Глава 1. Птицы разного полёта
Пятьдесят минут, то есть почти час, в сутки — это шесть часов в неделю, недовольно говорил ему Юр. Шесть часов в неделю — половина рабочего дня. Если бы С'aндрий тратил то время, что занимает дорога от Института имени Штейгеля до исторической Академии, на чтение профильной литературы, сложностей с квалификацией бы не возникало. Начинать всегда тяжело; терпение и труд — лучшие союзники молодого врача. Не следует забивать себе голову всякой чепухой. Тем более — той, одна дорога до которой занимает лишний час в сутки.

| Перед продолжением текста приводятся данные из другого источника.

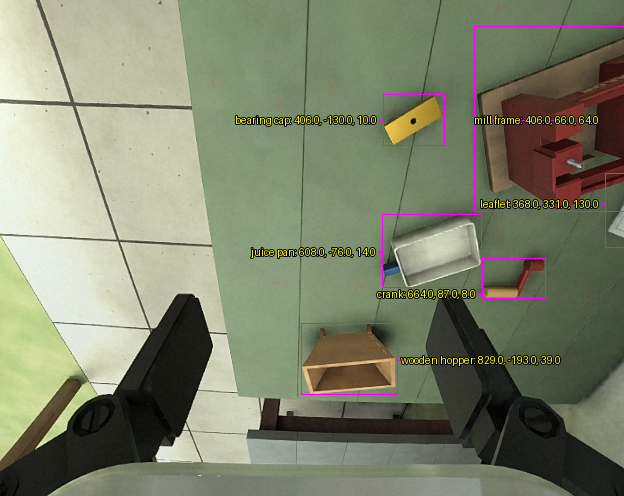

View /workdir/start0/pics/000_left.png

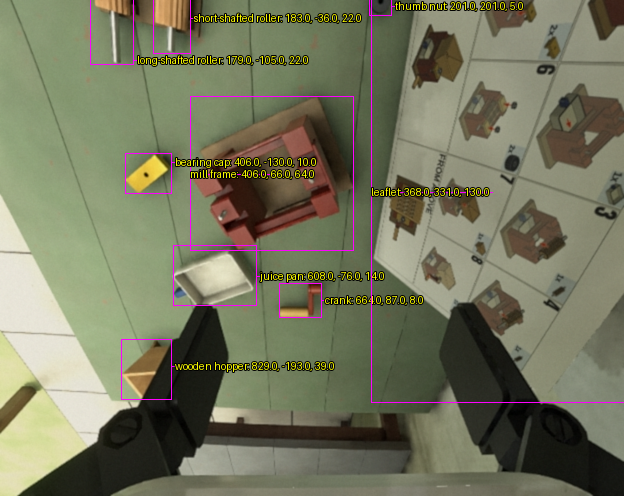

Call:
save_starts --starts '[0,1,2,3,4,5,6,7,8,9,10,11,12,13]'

С'aндрий мог бы парировать, что широкое образование ни в коей мере не следует называть чепухой, но Юр был в своём праве. Сам он пять лет не разгибал спины и сумел закончить Штейгеля с почётной грамотой и рекомендацией, открывавшей ему самые солидные двери Петерберга. Пожалуй, даже чопорные Ройши не осмелились бы выгнать юного доктора с подобной бумагой. Впрочем, спешить Юр не стал, а вместо этого предпочёл задержаться в аспирантуре, благо отцовской практики семье хватало на безбедную жизнь.